Garland Crook was at Omaha Beach on June 6, 1944, eight hours after the first wave of men attacked.
He saw the 50-mile stretch along France’s coastline littered with bodies, and told the Tribune in 2016 he knew then how important the battle had been.
When asked today about that fateful day, the 94-year-old says he feels “very blessed to have survived.”
“No movie or photograph can capture what D-Day was really like,” he said.
Garland Crook is one of a shrinking number of American World War II veterans. According to U.S. Department of Veteran Affairs figures collected by the National WWII Museum, 496,777 of the 16 million Americans who served in World War II were alive in 2018. On average, 348 die each day.
To commemorate the 75th anniversary of D-Day next week, Garland Crook’s family is planning an event and is soliciting letters for him. He entered a Mandan nursing home in November due to his ailing health.
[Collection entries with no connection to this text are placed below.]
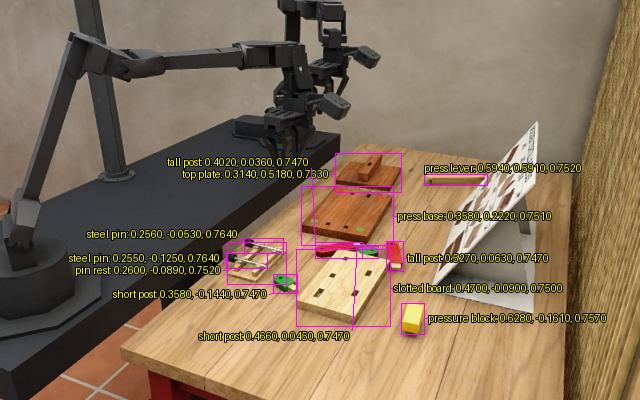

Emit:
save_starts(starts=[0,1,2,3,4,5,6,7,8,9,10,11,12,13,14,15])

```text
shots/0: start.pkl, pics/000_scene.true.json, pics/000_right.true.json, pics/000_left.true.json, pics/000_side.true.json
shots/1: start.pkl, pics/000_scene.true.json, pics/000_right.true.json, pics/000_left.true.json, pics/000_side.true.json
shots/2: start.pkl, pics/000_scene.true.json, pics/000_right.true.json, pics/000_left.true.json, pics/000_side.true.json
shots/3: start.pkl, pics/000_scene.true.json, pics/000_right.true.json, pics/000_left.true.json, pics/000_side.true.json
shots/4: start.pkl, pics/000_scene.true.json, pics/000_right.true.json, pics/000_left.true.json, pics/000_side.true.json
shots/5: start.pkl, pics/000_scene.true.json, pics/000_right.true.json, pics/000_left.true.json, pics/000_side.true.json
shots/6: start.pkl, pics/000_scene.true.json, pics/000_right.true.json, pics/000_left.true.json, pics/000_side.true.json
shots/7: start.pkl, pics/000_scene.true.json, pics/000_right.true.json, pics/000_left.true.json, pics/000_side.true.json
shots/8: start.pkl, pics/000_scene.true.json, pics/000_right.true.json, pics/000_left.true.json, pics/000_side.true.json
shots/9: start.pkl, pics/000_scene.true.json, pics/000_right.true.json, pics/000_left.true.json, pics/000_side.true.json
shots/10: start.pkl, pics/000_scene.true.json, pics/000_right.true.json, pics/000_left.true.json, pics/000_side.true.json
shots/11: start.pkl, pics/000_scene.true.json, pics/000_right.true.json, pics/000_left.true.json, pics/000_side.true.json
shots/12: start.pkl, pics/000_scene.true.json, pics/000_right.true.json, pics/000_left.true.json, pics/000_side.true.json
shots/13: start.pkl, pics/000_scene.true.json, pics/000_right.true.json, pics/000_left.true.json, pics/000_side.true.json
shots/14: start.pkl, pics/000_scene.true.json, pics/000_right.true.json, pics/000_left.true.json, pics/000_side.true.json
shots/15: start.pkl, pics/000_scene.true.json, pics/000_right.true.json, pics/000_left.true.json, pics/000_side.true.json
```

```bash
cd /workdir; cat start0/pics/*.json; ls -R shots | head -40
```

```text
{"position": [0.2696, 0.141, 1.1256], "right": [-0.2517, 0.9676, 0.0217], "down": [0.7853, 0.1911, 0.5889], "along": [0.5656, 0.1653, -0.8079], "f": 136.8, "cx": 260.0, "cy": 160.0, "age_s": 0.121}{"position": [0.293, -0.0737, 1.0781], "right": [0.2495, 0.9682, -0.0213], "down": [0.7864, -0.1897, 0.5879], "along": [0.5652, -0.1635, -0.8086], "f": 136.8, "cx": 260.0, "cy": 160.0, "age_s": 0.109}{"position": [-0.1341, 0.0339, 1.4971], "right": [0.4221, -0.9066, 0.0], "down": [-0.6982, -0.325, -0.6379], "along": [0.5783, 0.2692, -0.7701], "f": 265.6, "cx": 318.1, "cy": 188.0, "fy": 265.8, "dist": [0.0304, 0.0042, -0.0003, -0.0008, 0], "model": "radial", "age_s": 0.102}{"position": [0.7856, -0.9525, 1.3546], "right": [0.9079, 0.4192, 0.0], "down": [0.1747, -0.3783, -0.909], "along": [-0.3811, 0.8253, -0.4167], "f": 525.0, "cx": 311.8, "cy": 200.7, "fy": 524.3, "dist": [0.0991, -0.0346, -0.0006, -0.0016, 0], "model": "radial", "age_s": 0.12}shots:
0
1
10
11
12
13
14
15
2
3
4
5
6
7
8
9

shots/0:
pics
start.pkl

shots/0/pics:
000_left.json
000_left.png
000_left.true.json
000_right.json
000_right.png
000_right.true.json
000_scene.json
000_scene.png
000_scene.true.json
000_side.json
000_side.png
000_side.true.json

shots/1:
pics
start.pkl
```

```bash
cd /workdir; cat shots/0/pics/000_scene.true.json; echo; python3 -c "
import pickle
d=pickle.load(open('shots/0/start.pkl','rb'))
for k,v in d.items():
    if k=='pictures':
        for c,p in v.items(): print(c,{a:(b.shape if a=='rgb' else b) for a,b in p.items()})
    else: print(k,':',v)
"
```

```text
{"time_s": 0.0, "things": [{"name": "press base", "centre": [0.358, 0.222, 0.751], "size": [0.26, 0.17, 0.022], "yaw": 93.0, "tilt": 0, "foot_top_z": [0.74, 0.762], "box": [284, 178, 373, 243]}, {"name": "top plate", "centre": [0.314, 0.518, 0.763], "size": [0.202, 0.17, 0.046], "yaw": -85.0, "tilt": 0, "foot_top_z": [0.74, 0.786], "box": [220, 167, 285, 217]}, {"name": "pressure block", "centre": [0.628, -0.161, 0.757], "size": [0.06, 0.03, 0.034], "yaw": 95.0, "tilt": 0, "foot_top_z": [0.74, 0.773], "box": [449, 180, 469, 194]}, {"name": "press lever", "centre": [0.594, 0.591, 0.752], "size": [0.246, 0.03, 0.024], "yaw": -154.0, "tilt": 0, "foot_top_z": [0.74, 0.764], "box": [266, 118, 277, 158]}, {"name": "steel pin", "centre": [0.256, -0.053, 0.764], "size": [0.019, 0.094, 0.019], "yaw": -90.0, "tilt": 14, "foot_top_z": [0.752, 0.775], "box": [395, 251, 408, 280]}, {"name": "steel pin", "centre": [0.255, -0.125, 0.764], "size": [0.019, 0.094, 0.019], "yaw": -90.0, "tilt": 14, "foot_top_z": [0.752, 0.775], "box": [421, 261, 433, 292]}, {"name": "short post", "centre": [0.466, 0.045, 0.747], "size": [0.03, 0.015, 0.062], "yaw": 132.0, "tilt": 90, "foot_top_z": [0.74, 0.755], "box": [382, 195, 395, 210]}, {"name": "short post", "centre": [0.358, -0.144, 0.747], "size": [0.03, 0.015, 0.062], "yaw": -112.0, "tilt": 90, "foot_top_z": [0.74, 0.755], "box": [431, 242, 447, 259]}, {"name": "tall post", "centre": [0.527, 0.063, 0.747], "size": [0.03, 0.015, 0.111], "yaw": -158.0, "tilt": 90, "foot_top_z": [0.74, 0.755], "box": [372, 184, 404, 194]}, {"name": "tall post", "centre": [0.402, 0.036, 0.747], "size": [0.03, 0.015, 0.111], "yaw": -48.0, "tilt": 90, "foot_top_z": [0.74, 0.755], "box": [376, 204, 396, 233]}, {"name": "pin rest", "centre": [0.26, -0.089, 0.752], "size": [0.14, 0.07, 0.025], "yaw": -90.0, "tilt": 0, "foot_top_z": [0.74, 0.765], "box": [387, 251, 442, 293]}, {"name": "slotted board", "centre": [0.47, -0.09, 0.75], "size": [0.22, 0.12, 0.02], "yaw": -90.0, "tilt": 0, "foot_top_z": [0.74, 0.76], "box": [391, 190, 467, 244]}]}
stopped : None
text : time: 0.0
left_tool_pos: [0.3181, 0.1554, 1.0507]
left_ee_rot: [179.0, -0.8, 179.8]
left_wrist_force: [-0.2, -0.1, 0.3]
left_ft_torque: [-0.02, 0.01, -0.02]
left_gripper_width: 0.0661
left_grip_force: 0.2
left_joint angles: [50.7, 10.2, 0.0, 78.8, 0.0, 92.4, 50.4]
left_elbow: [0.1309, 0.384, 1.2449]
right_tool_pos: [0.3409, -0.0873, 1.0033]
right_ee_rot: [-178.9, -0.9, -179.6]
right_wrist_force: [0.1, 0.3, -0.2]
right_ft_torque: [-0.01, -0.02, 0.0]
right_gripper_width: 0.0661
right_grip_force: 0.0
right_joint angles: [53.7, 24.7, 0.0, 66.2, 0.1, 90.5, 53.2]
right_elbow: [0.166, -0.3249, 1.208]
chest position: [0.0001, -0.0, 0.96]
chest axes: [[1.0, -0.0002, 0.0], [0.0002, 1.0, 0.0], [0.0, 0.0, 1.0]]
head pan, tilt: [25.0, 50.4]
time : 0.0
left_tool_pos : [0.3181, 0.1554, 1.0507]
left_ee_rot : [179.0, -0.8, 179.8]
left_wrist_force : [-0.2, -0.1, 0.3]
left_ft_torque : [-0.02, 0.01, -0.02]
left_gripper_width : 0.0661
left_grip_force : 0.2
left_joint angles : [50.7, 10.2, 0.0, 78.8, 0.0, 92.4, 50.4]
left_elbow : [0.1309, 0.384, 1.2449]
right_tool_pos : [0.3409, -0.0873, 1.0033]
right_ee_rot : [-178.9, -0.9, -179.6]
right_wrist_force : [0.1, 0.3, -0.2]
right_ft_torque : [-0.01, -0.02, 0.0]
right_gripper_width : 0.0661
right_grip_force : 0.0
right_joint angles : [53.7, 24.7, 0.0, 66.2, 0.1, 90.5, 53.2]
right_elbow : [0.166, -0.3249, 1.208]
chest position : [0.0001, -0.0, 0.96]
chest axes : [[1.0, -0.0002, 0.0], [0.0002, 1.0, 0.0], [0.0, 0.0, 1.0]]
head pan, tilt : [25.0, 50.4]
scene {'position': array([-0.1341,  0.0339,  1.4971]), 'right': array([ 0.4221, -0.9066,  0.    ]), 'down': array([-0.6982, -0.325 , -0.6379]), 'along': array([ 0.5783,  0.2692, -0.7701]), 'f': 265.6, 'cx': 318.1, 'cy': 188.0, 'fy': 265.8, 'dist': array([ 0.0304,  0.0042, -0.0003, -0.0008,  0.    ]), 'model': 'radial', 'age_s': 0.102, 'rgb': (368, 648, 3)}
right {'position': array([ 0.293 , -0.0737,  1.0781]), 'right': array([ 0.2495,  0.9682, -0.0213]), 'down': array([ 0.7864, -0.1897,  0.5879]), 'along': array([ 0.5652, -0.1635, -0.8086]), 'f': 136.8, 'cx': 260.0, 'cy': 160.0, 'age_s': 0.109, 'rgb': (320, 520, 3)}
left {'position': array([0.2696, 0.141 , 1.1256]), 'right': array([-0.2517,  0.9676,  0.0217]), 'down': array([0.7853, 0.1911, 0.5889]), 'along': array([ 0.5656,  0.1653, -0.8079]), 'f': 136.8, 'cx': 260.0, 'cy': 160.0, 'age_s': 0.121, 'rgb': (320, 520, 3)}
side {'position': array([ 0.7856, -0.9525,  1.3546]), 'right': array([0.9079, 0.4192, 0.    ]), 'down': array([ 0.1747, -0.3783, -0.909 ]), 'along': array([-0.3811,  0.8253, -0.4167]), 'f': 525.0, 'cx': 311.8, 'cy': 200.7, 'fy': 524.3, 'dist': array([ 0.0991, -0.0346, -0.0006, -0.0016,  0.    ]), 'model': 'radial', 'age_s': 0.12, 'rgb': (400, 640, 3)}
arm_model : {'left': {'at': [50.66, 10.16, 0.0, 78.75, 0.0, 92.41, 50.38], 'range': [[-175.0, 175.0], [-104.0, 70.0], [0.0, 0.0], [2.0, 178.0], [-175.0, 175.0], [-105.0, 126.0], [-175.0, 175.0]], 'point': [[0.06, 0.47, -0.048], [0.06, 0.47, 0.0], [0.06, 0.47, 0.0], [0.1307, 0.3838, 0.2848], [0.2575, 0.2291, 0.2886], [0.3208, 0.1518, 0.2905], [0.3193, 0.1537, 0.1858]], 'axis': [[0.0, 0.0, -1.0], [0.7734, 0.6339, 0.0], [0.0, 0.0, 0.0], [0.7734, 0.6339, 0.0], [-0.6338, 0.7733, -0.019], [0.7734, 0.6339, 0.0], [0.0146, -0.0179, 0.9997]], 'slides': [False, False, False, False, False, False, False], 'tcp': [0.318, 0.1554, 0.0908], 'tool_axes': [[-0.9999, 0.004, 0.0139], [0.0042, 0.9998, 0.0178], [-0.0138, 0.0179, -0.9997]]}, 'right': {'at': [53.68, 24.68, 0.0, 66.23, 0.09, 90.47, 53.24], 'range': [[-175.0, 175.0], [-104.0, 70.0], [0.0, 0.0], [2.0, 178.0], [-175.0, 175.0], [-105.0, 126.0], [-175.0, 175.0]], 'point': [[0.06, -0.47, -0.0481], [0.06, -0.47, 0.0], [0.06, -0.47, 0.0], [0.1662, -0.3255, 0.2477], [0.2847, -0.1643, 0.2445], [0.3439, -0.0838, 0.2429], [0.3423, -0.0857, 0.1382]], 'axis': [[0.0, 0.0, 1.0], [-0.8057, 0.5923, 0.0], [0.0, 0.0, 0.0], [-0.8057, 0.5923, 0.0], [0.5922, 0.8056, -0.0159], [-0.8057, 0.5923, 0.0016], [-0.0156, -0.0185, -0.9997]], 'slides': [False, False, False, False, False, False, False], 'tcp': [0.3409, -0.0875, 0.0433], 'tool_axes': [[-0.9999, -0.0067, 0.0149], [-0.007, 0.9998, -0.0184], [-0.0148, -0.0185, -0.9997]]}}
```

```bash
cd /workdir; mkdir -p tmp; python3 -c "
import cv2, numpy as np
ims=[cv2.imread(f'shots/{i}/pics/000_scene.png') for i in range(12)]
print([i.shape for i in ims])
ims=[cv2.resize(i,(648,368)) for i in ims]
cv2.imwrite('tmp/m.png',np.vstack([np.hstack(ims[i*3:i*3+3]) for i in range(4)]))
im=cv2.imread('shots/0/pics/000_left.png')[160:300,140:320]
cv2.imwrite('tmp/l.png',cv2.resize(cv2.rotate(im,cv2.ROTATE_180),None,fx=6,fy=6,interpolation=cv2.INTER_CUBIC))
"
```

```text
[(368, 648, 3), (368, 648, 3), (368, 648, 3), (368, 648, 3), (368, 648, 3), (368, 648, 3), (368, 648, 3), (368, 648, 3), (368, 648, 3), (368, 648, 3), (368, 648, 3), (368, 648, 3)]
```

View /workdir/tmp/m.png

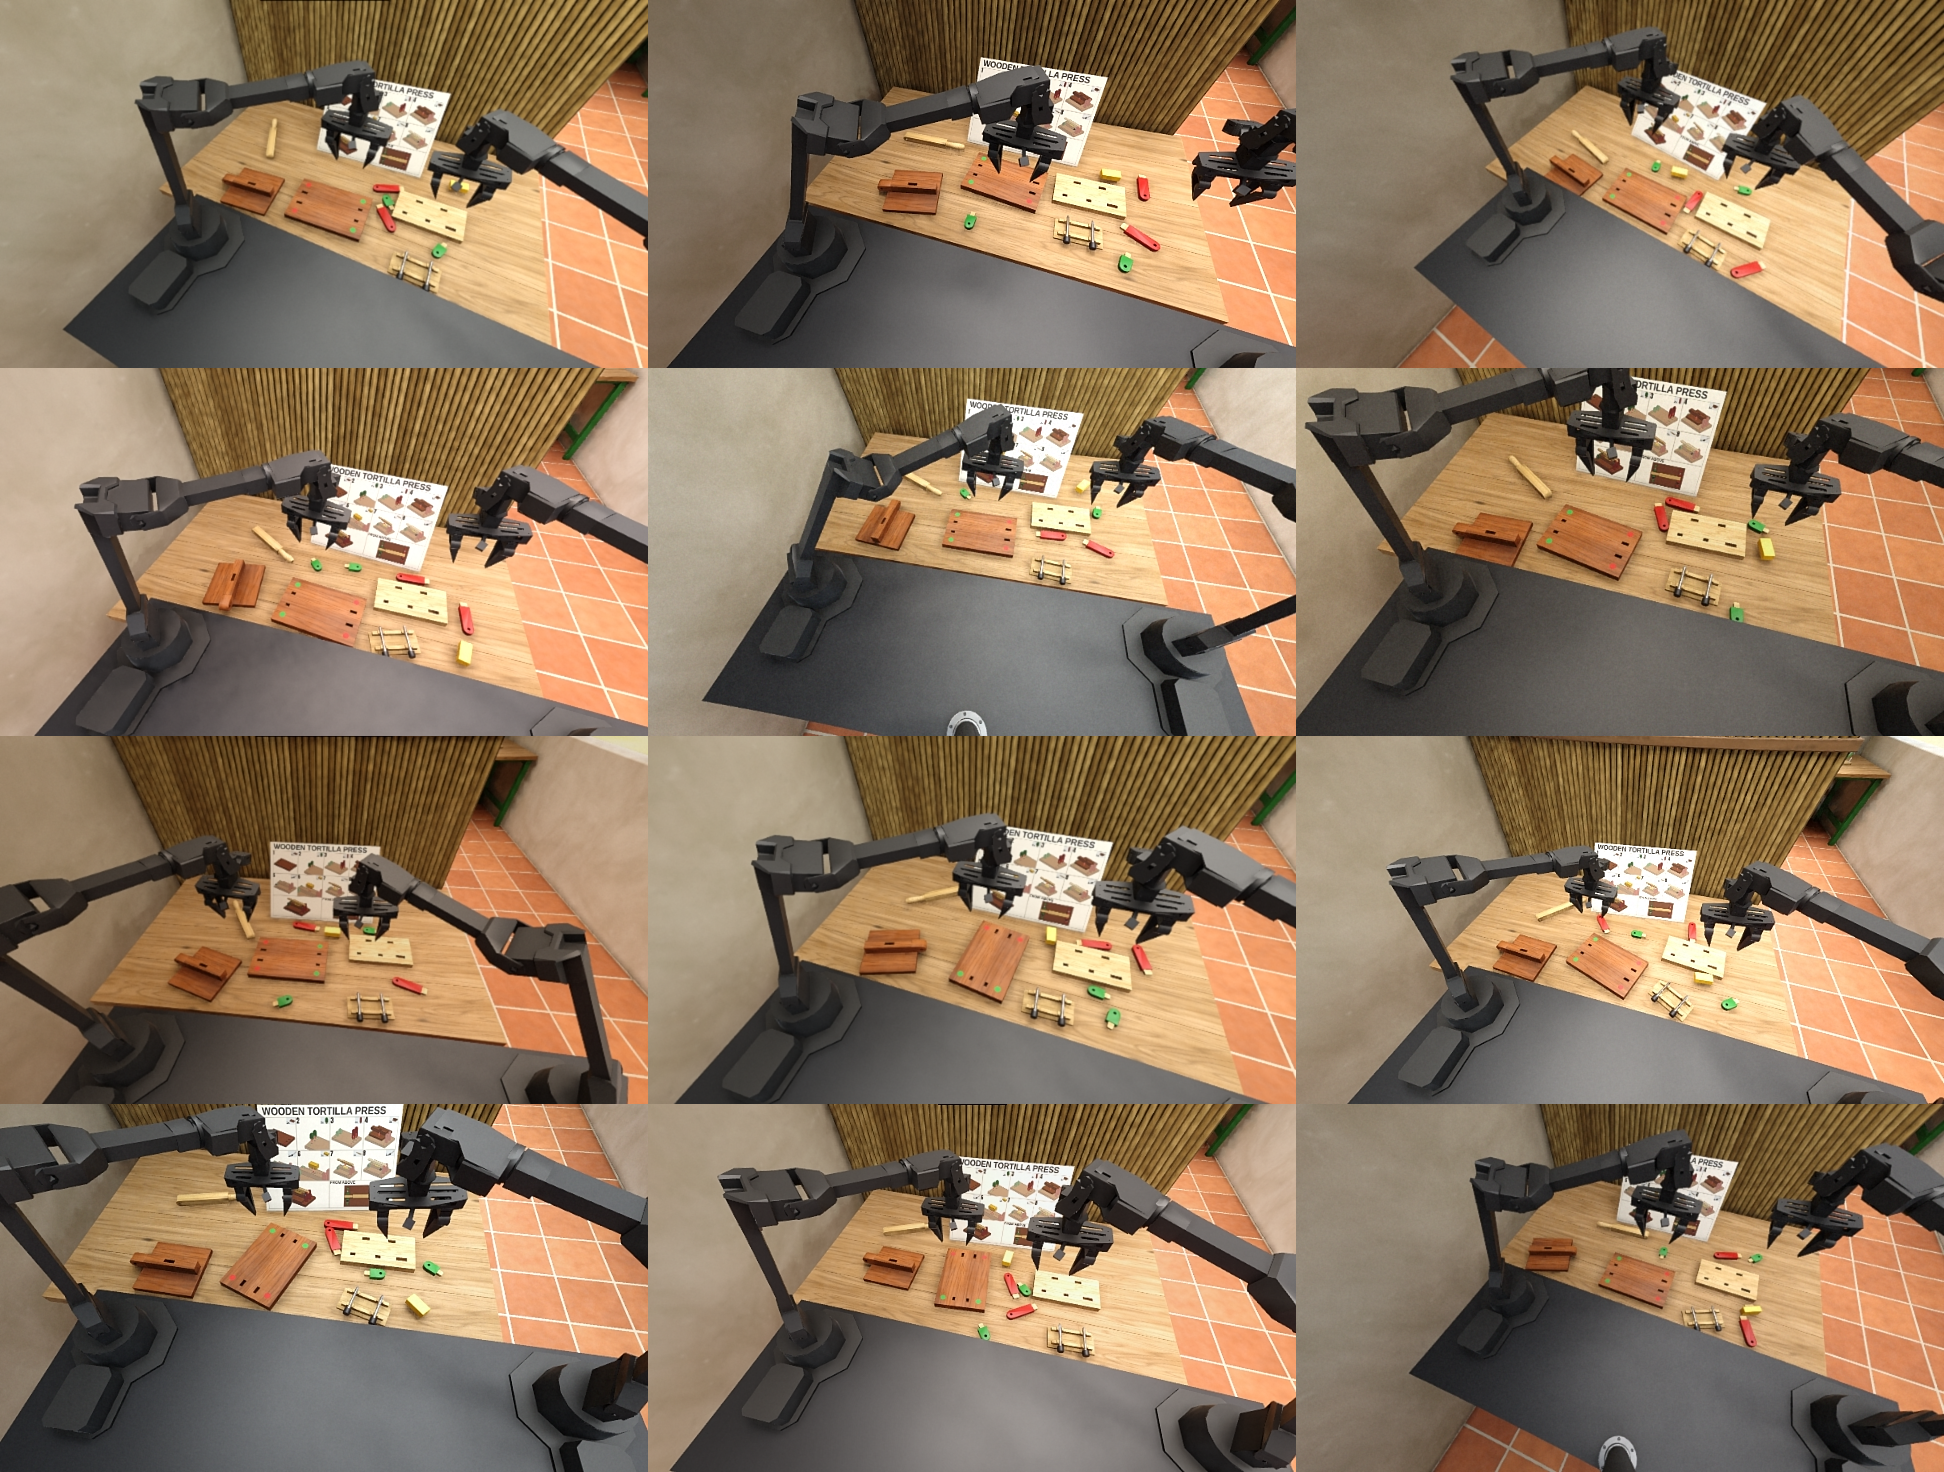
“The 75th anniversary is a big deal. It’ll be the last big anniversary for any of the survivors, and I just think it’s such a pivotal event,” said Garland Crook’s daughter, Lillian Crook.
Though the number of WWII veterans is dwindling, his story and many others’ are memorialized in the Veterans History Project of the Library of Congress. Garland Crook conducted many of his own interviews with other veterans as part of the project, according to Lillian Crook.
“He thought it was very important. He put a lot of time into interviewing people himself,” she said.
Garland Crook joined the U.S. Army at 17, not long after the attack on Pearl Harbor. He was so young his mother had to fill out the paperwork.
After training on anti-aircraft guns, he was sent to England on the Queen Elizabeth. He served at an airbase there before he was ordered to the beaches of Normandy.
Days after he stormed Omaha Beach, Garland Crook was injured after a German fighter plane dropped a bomb on a vehicle he was in. The driver was killed and he was hospitalized for three days.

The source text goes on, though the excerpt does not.